When Gov. Tony Evers signed the state budget last week, legislative Republicans largely claimed victory, saying they had managed to eliminate what they saw as Evers's worst excesses.

As the days have gone by, though, and lawmakers digested 78 vetoes to the GOP-crafted budget, the victory lap has turned into more of a parade of criticism, with Republican lawmakers saying the budget is heavily biased toward Madison and Milwaukee and, in general, spends too much money.

Northwoods state Sen. Tom Tiffany (R-Minocqua), a member of the Legislature's Joint Finance Committee, has been a particularly vocal critic, disparaging Evers' vetos of a $250,000 grant for Lakeland STAR School/Academy, of biennial funding for Fab Labs, and of a Department of Workforce Development grant to Northcentral Technical College for workforce training in county jail facilities.

In an interview with The Lakeland Times, Tiffany also expressed worry over the budget's overall spending level, which will rise 5.6 percent over the next two years.

"It concerns me, the 5.6 percent increase in spending," Tiffany said. "That's a hefty increase, the largest increase since (former Gov. Jim) Doyle's last budget. But we had to meet some of the priorities the governor set out."

Still, Tiffany said level should not be approved in the next budget.

"I think it's important as we set up for the next budget that we set some targets early on and not see a 5.6 percent increase," he said. "I would hope that we would be under 4 percent in the next budget. If there's a takeaway going into the next budget, that's the key one, that we need to keep spending under control."

Before Scott Walker became governor, Tiffany said, the size of state government was doubling about every 10 years. In the Walker era, spending increases were controlled so that the size of state government was doubling only about every 20 years.

"I believe that is significant progress, and we need to make sure that we get back to that with the next budget," he said.

That said, Tiffany did say the budget passed by the Legislature aligned with some of Evers' priorities, building some healthy increases into the base of those priorities while maintaining fiscal discipline.

"When the governor introduced his budget, he wanted to put more into education, transportation, and health care, and we agreed with him on that, and so we put more money into all three of those things," Tiffany said. "But we did it without raising taxes and we did it without a $2 billion deficit. We really thought that we met his priorities, but we did it in a more financially responsible manner."

One thing lawmakers did do with the budget is build the Rainy Day Fund to the highest level ever, Tiffany said.

"We put in almost $300 million more into the Rainy Day Fund, and we've got that up to $600 million," he said. "That sets us up well for the next downturn, whenever that happens. The state will be better prepared. We at least took some of the $1.8 billion in additional revenue that's going to come in and put it into the Rainy Day Fund. I thought that was fiscally prudent."

This year, too, Tiffany said, the members of the Joint Finance Committee worked hard to keep policy items with no fiscal impact out of the budget.

"We really made sure that policy stayed out of it," he said. "In the finance committee, we had a lot of debate about policy, and we were really consistent in keeping policy out."

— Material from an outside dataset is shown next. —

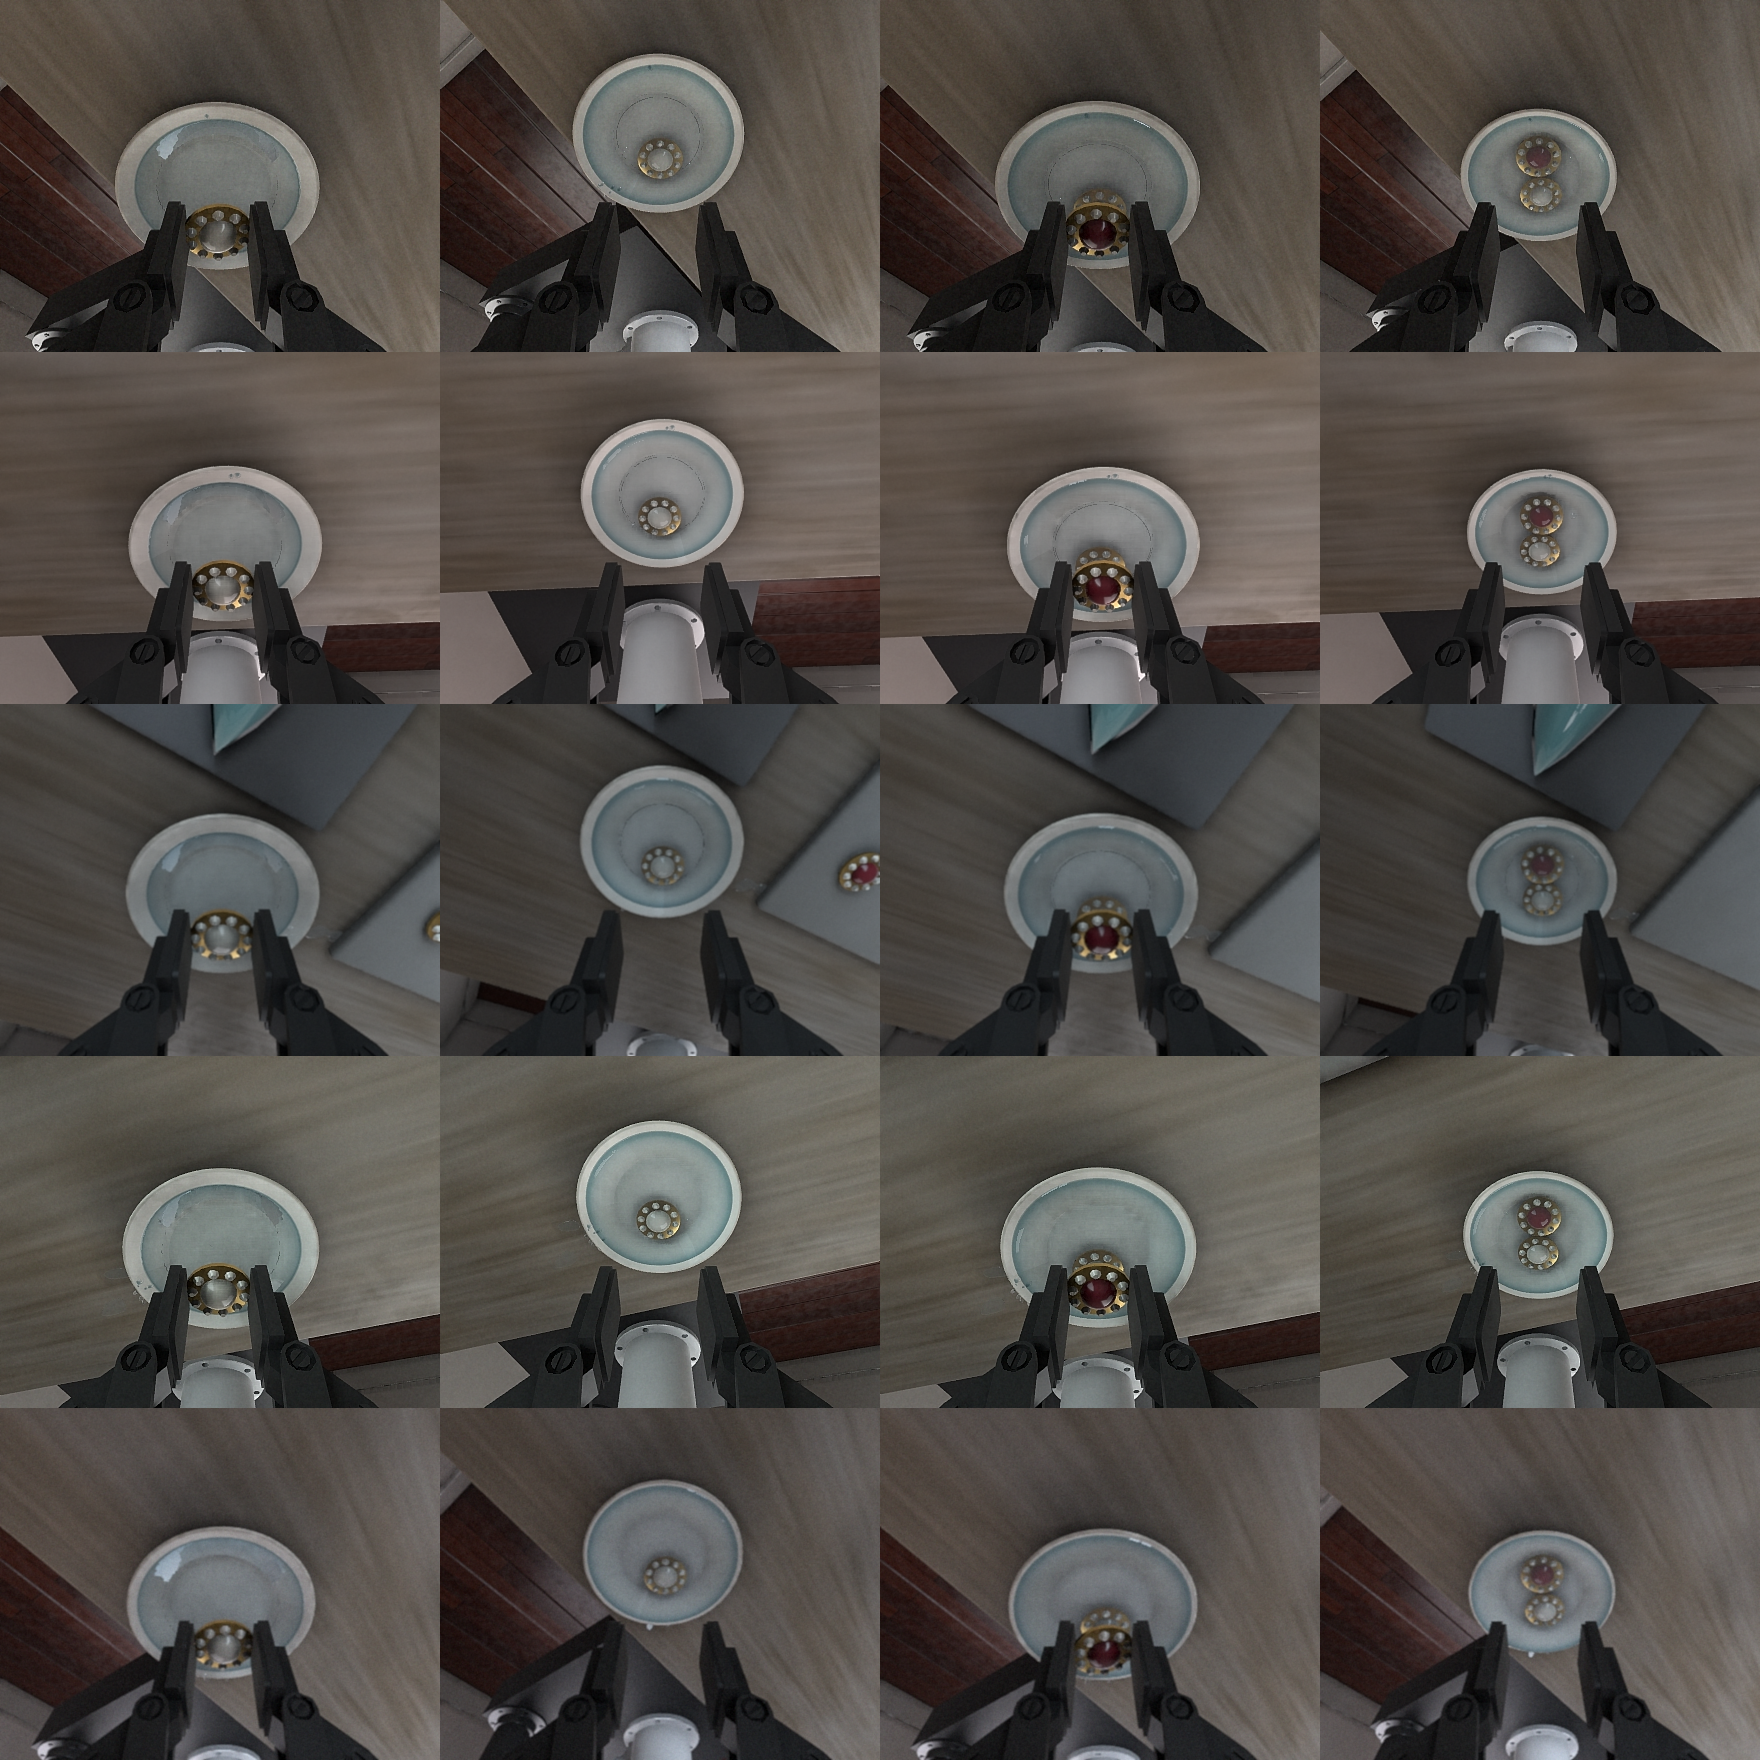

In all, the Legislative Fiscal Bureau identified only seven pure policy items, the fewest in many years. In the end, Tiffany said, the GOP pared the governor's budget proposal down from 1,700 pages to some 500 pages.

"The governor had the liberals' wish list in there," he said. "It was a radical document, there's no other way to put it, and we removed all that stuff and so you see what is truly a budget."



The Northwoods

In the interview, Tiffany continued to lament the budget's tilt toward the governor's political base in Madison and Milwaukee, but the senator did say there were a couple of good things in the budget for the Northwoods.

"One is transportation," he said. "The Evers administration proposed a $312 million increase in state highway rehabilitation (SHR) - repairing and maintaining roads - and that's what I consistently hear from my constituents, to repair and maintain what we have before we do expansions. And we are at $320 million SHR, a little higher, and that's a good thing."

By and large, with a few notable exceptions such as 39/90 from Madison to the Illinois border, Tiffany said traffic counts in the state are generally stagnant.

"The people are ahead of us in regards to this," he said. "Sixty percent said that we don't need to raise the gas tax. They know that we should just repair and maintain what we have. Fix what we have. You don't have to do these massive expansions. It's a different era from the 80s and 90s, when traffic counts were steadily going up by 2 to 3 percent a year. Now traffic counts are not climbing that much, so maintain and repair what we have."

The other thing legislative Republicans really fought for was to get more money in local road aids, Tiffany said.

"So we got a 10% increase in general transportation aids for towns, counties, and villages, and then we put another $90 million of additional aid into the local road improvement program that goes to towns and counties," he said.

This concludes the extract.